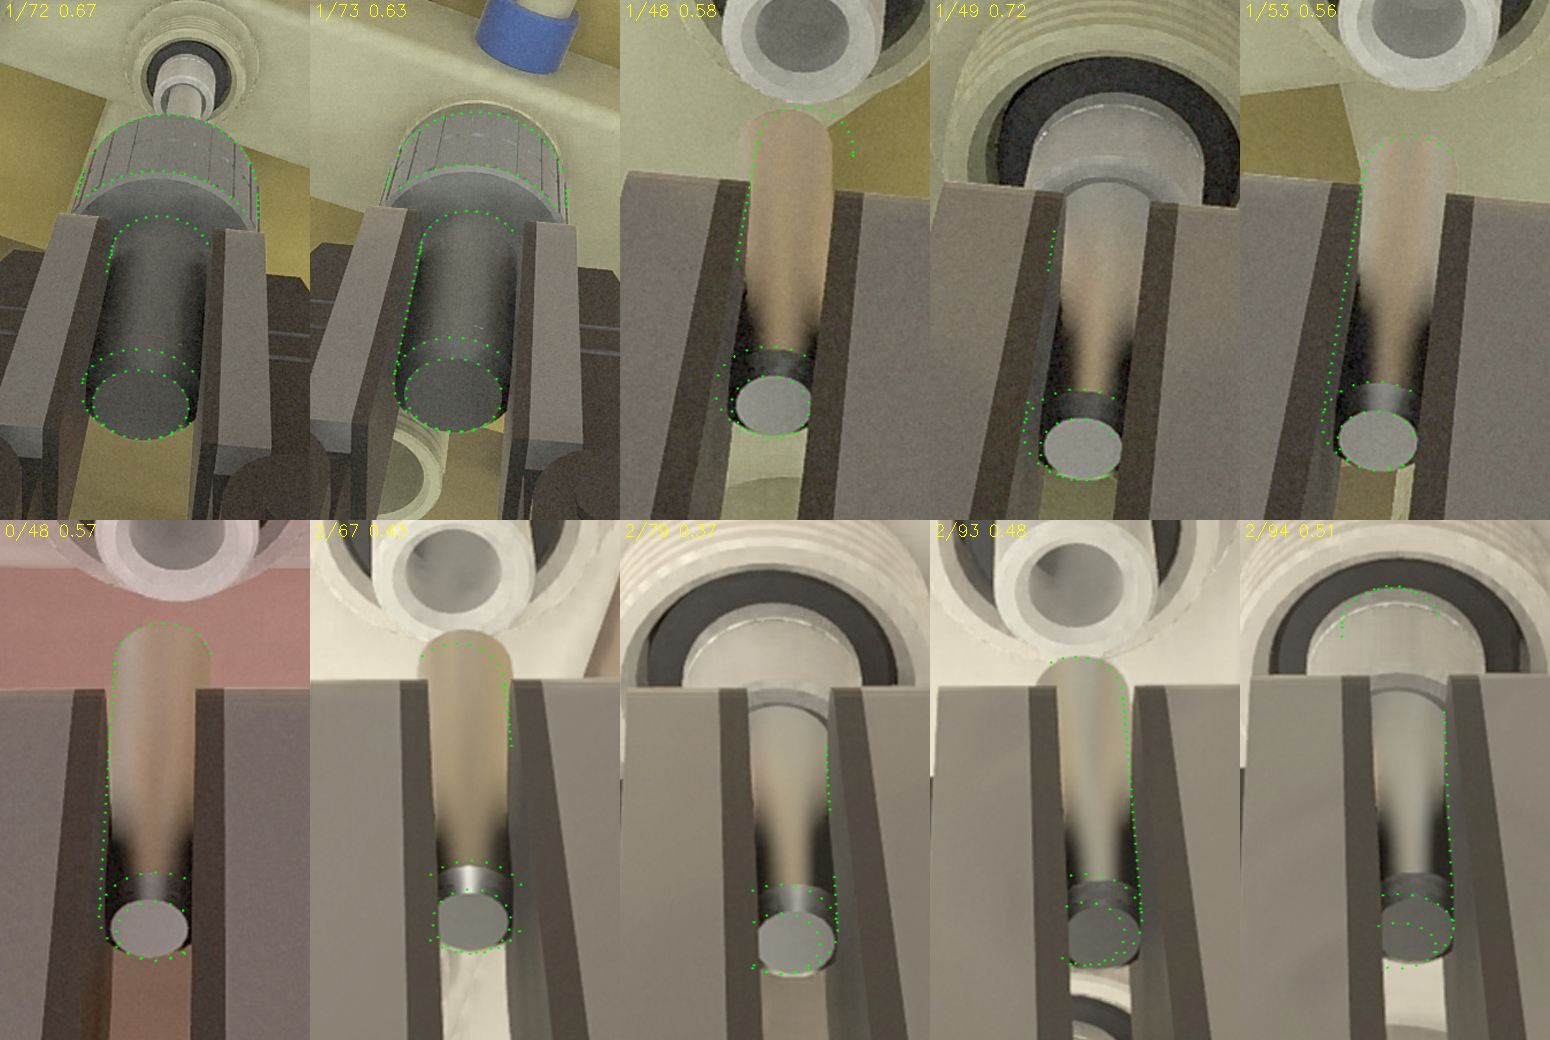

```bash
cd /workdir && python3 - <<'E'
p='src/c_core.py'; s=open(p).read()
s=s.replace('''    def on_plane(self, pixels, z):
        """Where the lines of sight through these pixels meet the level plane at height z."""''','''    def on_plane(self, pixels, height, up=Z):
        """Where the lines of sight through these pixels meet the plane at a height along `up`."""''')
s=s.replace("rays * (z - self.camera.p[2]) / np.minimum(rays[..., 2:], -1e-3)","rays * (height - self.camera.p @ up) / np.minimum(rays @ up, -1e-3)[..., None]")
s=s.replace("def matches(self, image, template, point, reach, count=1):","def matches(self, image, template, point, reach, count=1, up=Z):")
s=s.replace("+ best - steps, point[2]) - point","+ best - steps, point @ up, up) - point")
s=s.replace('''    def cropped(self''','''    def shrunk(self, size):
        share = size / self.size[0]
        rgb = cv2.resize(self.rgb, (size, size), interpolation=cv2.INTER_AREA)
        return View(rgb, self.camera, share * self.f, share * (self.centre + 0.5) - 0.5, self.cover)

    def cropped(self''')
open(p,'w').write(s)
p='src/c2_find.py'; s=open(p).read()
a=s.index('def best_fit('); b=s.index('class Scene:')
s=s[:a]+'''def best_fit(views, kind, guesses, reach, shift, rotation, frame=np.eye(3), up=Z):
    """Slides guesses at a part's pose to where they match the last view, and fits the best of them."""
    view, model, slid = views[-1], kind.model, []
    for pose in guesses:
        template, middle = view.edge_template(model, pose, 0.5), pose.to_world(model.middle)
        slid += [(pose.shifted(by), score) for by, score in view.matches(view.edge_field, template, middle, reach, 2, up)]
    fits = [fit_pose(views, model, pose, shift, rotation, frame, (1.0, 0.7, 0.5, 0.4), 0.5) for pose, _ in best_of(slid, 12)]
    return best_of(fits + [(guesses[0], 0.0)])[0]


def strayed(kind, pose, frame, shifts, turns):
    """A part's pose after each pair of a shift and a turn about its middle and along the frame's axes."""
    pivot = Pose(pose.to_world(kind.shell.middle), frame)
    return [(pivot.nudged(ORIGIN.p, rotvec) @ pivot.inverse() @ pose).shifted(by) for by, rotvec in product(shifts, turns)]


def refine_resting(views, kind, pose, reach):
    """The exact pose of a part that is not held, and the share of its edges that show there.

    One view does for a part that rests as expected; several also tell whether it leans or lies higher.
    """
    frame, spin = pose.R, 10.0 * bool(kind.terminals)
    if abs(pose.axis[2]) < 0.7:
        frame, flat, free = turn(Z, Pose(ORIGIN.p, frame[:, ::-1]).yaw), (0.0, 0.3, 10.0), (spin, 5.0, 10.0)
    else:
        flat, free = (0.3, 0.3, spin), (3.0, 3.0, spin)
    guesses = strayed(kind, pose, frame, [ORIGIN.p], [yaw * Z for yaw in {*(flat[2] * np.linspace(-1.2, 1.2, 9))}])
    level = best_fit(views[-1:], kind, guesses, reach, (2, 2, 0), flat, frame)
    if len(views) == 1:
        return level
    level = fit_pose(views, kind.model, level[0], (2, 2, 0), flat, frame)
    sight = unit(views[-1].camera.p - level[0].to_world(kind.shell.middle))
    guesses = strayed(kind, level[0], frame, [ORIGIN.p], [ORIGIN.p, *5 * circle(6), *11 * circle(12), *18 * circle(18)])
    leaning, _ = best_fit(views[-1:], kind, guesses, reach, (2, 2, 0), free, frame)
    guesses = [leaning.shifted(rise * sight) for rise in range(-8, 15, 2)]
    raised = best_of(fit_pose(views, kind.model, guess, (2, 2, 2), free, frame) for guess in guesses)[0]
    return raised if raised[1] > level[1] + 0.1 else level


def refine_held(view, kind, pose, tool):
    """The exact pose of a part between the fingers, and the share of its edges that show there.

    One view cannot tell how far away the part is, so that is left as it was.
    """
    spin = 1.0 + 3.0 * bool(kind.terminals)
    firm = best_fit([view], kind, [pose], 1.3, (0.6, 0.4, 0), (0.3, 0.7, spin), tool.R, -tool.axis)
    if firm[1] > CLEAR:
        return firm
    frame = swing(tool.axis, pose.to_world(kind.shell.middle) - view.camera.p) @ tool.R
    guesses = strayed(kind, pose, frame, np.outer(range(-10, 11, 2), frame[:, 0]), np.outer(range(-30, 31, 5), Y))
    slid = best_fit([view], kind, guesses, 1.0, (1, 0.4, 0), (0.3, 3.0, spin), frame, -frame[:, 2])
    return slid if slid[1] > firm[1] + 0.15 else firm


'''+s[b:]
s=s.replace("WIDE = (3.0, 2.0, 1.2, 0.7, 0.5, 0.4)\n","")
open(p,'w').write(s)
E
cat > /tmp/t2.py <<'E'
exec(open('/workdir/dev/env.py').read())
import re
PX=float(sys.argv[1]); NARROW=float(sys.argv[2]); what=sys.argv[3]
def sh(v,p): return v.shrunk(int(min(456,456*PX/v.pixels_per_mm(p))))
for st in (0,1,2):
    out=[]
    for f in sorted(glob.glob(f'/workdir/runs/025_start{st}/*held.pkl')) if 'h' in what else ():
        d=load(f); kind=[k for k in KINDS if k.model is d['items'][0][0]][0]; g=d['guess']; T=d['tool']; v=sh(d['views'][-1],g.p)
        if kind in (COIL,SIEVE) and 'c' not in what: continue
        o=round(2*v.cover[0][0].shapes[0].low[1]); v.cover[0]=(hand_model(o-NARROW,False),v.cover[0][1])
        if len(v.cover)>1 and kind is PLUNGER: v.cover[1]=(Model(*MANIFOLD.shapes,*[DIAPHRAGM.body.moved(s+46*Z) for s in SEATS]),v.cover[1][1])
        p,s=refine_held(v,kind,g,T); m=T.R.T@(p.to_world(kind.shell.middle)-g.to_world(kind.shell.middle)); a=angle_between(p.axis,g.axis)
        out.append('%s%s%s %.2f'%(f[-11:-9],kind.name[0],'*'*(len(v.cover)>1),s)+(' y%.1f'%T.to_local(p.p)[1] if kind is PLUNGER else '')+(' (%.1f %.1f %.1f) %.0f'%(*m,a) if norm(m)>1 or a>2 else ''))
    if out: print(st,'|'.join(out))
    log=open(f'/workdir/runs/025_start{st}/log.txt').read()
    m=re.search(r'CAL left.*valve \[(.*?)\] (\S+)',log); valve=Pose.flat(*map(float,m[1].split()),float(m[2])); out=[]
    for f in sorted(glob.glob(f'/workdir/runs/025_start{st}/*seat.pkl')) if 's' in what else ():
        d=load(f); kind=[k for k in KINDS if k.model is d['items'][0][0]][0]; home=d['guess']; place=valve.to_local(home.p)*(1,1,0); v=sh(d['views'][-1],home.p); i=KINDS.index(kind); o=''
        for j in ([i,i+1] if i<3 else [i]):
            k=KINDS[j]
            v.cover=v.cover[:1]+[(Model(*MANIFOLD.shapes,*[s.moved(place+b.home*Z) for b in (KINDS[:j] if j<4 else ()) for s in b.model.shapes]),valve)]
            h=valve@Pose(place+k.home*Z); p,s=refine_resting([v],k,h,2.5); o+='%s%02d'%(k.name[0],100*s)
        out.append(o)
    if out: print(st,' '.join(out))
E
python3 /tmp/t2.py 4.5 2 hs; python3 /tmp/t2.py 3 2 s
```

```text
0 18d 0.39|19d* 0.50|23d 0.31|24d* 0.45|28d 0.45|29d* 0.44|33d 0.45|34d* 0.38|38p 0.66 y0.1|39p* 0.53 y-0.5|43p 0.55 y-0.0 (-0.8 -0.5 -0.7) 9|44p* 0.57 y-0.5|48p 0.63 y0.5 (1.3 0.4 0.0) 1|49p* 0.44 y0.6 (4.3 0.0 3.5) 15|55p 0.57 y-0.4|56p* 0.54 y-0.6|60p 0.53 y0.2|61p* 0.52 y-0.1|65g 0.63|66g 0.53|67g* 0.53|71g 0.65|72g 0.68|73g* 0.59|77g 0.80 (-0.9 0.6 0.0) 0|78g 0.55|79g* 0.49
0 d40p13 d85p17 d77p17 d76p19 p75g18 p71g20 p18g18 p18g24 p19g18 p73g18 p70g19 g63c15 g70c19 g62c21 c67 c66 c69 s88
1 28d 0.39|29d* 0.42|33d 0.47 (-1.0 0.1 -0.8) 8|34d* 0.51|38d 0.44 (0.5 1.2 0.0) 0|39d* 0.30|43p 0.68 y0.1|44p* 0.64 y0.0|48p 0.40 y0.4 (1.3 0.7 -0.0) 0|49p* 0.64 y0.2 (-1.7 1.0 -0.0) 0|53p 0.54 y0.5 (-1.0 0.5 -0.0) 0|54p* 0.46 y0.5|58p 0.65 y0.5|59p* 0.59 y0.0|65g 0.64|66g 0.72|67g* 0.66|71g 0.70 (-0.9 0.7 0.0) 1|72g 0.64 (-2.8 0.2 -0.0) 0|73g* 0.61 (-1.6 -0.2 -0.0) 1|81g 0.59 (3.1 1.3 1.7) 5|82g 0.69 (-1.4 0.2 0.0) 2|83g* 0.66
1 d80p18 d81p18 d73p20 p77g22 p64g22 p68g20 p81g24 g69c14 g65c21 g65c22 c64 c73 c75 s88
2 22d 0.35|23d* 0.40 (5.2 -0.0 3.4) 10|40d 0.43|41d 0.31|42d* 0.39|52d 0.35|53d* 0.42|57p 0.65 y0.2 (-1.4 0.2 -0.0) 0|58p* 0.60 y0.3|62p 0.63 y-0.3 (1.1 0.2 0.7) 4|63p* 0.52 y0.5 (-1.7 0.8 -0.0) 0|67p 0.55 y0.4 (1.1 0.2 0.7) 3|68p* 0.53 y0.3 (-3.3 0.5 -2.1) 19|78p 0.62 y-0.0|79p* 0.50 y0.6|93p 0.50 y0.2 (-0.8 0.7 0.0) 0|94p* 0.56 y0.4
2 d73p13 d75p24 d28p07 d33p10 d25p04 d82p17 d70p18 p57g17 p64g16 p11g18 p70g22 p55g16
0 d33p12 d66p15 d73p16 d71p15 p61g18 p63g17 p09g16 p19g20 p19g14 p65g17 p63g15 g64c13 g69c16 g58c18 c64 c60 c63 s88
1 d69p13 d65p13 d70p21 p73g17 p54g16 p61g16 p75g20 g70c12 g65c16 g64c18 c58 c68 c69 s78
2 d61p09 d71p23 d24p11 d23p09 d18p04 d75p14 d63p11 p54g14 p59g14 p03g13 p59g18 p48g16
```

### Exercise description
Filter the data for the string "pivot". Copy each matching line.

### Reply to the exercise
    pivot = Pose(pose.to_world(kind.shell.middle), frame)
    return [(pivot.nudged(ORIGIN.p, rotvec) @ pivot.inverse() @ pose).shifted(by) for by, rotvec in product(shifts, turns)]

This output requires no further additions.